Distanze. Come ha scritto Gennaro Tutino sul suo profilo dopo la partita, “11 metri e Salerno sulle mie spalle”. Ecco, alle sue spalle in campo, in pochi hanno avuto la forza di guardare. Non l’ha fatto Bocchini, vice di Castori. Non l’ha fatto il ds Fabiani, che racconta di averlo vissuto al telefono con il presidente Lotito. Non l’hanno fatto in tanti giocatori. 

TRA FEDE E RINCORSA 

Sette secondi sono il tempo che separano l’appello disatteso dell’arbitro Marini a non entrare in area e l’urlo che scuote anche chi non ha guardato. In mezzo c’è la decisione su dove calciare, la rincorsa, il destro a incrociare e il tuffo di Perisan. Quello che non si può vedere, è la fede di Gennaro Tutino. Nei propri mezzi, ma anche in qualcosa di più. Non si sa se in quel minuto ha pregato o si è rivolto a Dio. È abituato a farlo e non certo per invocare un risultato sportivo.

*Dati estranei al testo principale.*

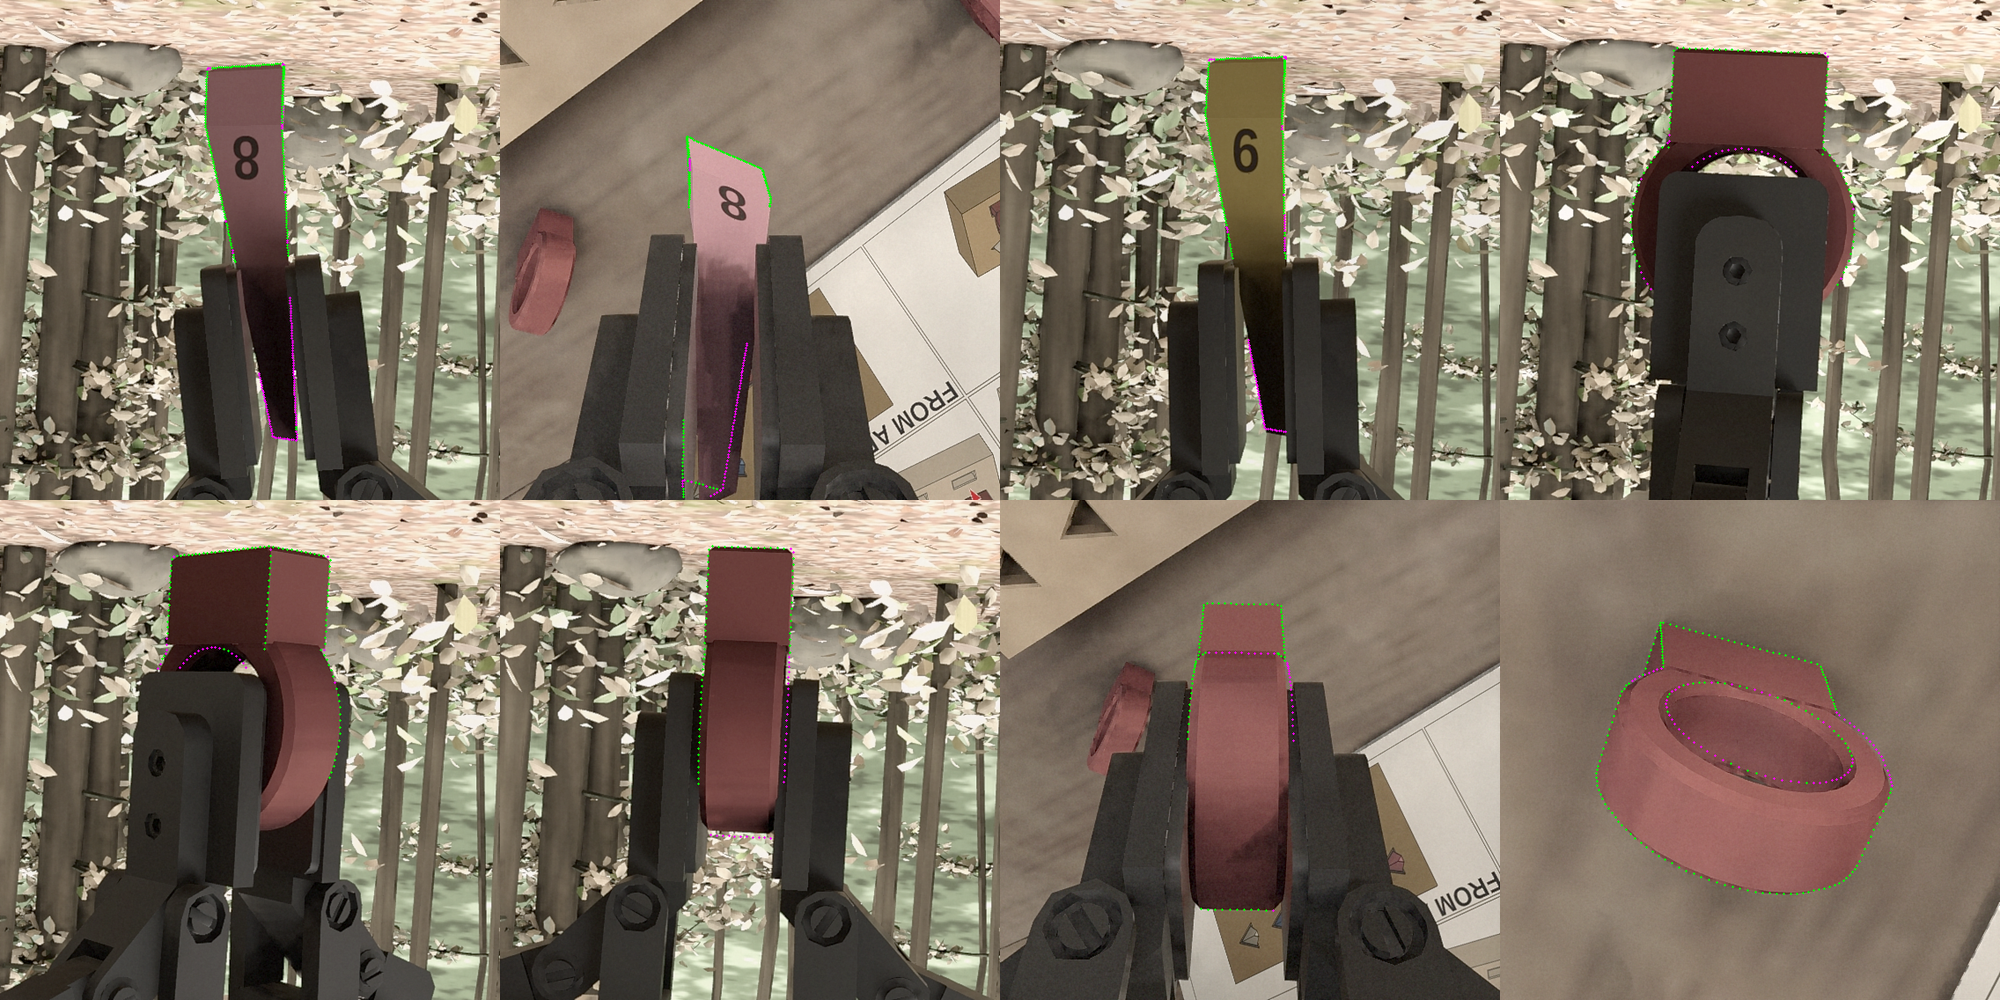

A Cosenza aveva un rapporto speciale con Don Mario Ciardullo, il padre spirituale della squadra. Amicizia e confessioni, anche sul campo del Marulla. Una volta, nell’intervallo di una partita, lui e Garritano si erano messi in un angolo a recitare il Padre Nostro. E quella partita fu vinta. Come questa. “Genny ha portato Dio in campo, in famiglia e tra i compagni”, racconta Don Mario da Cosenza.  

A Lignano i compagni di Tutino lo hanno abbracciato forte. Più di tutti, capitan Di Tacchio, che - come lui - aveva sbagliato un rigore quest’anno. Quando si è liberato, Genny ha rivolto uno sguardo verso l’alto. Per dire grazie. Negli stessi secondi, a Salerno, una bambina riccia baciava lo schermo guardando suo papà. Sua figlia Benedetta, anche lei innamorata a distanza. Come migliaia di salernitani che hanno davanti 180 minuti, prima venerdì contro l’Empoli, poi lunedì a Pescara. Di paure, speranze e sogni. “Abbiamo in mano il nostro destino”, ha detto Tutino a fine partita. Due punti di vantaggio da mantenere. In mezzo a un tempo che non passa mai.